Mobil kami lagi-lagi berhenti sesaat. Sopir turun dan mengangkut sejumlah paket ke dalam bagasi, kemudian kembali meluncur tanpa melempar sepatah kata. Dari gelagatnya, saya merasa bahwa bapak tua ini tidak ingin berlama-lama di tempat ini.
Agak janggal rasanya apabila mengingat Empat Lawang dikenal sebagai kawasan nan rawan perampok. Padahal sejatinya desa-desa di kabupaten belia ini dipenuhi rumah-rumah kayu tradisional yang memikat mata seorang pejalan seperti saya. Jari-jari saya pun lincah mengeluarkan telepon genggam dan mencari-cari tahu ihwal Empat Lawang dan, benarlah, topik-topik yang menghiasi beranda depan Google tentang kabupaten ini tidak jauh-jauh dari premanisme dan kriminalitas.
“Belum lama Empat Lawang menjadi kabupaten,” sambung Pak Sopir yang duduk tepat di kursi di depan saya, “Bahkan belum ada dsepuluh tahun saja setelah sebelumnya berada di bawah Kabupaten Lahat.”
Dari daerah asal saya di Jawa, Lawang bermakna pintu. Sudah barang tentu saya menduga bahwa nama Empat Lawang ini tidak jauh-jauh dari etimologi tersebut, namun ternyata saya keliru. Lawang berasal dari kata Lawangan yang bermakna “pendekar” lantaran di kawasan ini pada zaman dahulu pernah tenar karena menjadi tempat kediaman bagi empat orang pendekar penguasa daerah ini. Selama berabad-abad wilayah Empat Lawang memang berada di sisi Sumatera yang terisolasi sehingga tak acap dijangkau pemerintah sentral.
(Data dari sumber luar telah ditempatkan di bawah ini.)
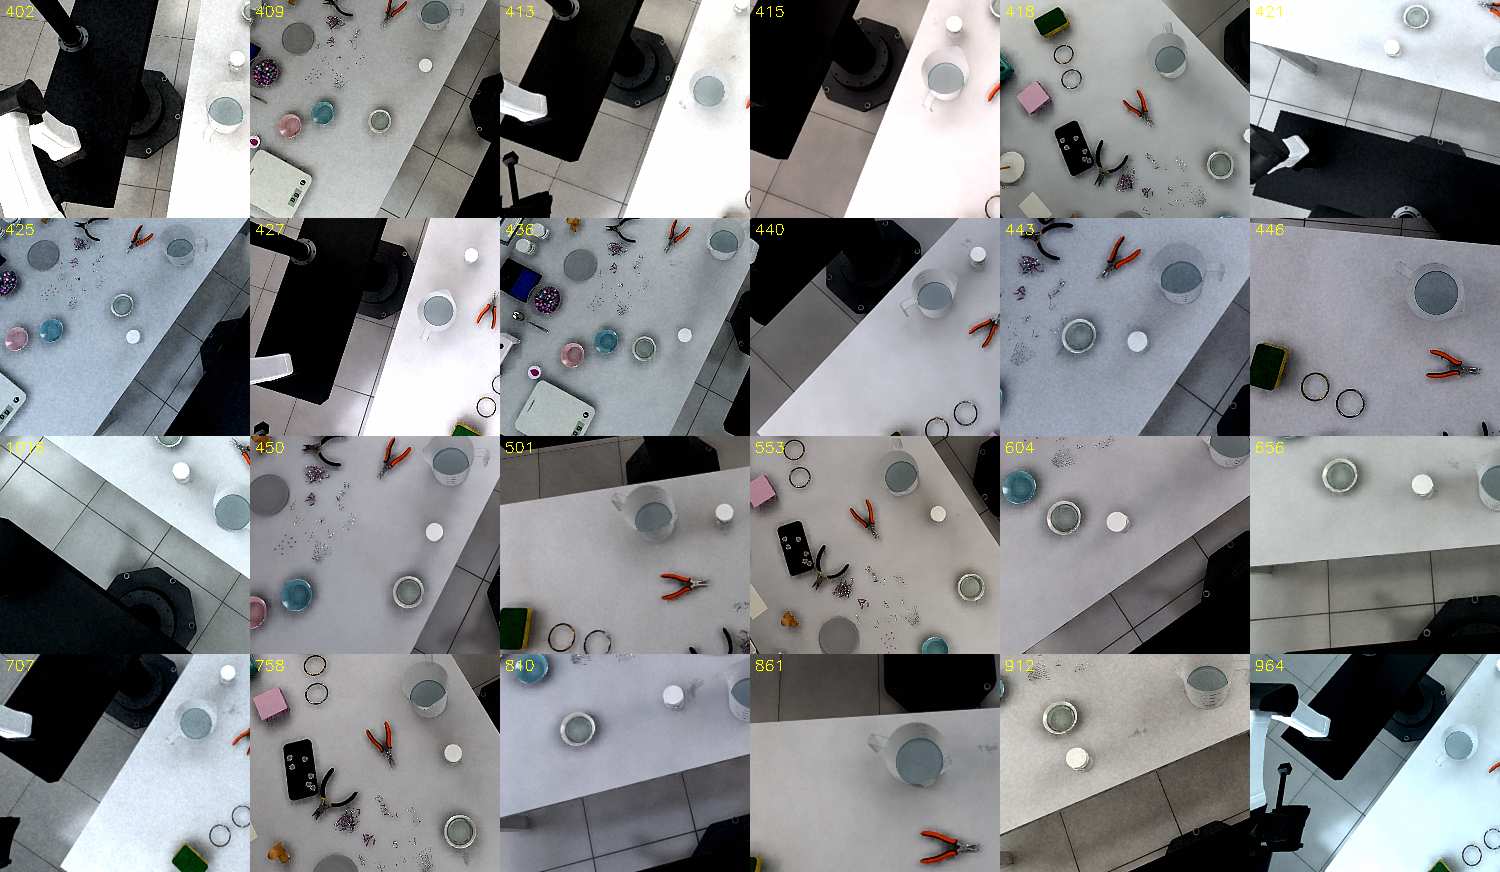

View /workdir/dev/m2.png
Pada era kolonial sejatinya Belanda pernah mengadakan survei untuk menimbang-nimbang apakah Kampung Tebing Tinggi di daerah ini cukup layak untuk dijadikan sebagai pusat pemerintahan Karesidenan Sumatera Selatan. Hal tersebut dikarenakan lokasi Tebing Tinggi berada di tengah-tengah pulau Sumatera yang memudahkan Belanda untuk menjangkau pantai barat dan pantai timur. Namun rencana tersebut tidak pernah direalisasikan.
Kini Empat Lawang menjadi salah satu region yang masih menyisakan rumah-rumah tradisional khas Sumatera Selatan. Dibandingkan dengan kawasan-kawasan lain yang relatif sudah banyak terkikis oleh modernitas, Kabupaten Empat Lawang masih didominasi oleh kampung-kampung adat yang terserak di kanan kiri jalan raya provinsi.
Rumah-rumah kayu yang tersisa ini pun sedikit banyak sudah beralih fungsi. Hunian keluarga biasanya terletak pada lantai dua sementara pada lantai satu kebanyakan sudah dipergunakan sebagai warung, kios, atau garasi. Sepanjang perjalanan saya berusaha mengamati rumah-rumah klasik tersebut satu per satu. Sementara tidak jarang ekspresi-ekspresi datar membalas tatapan saya dari lantai dua rumah-rumah itu.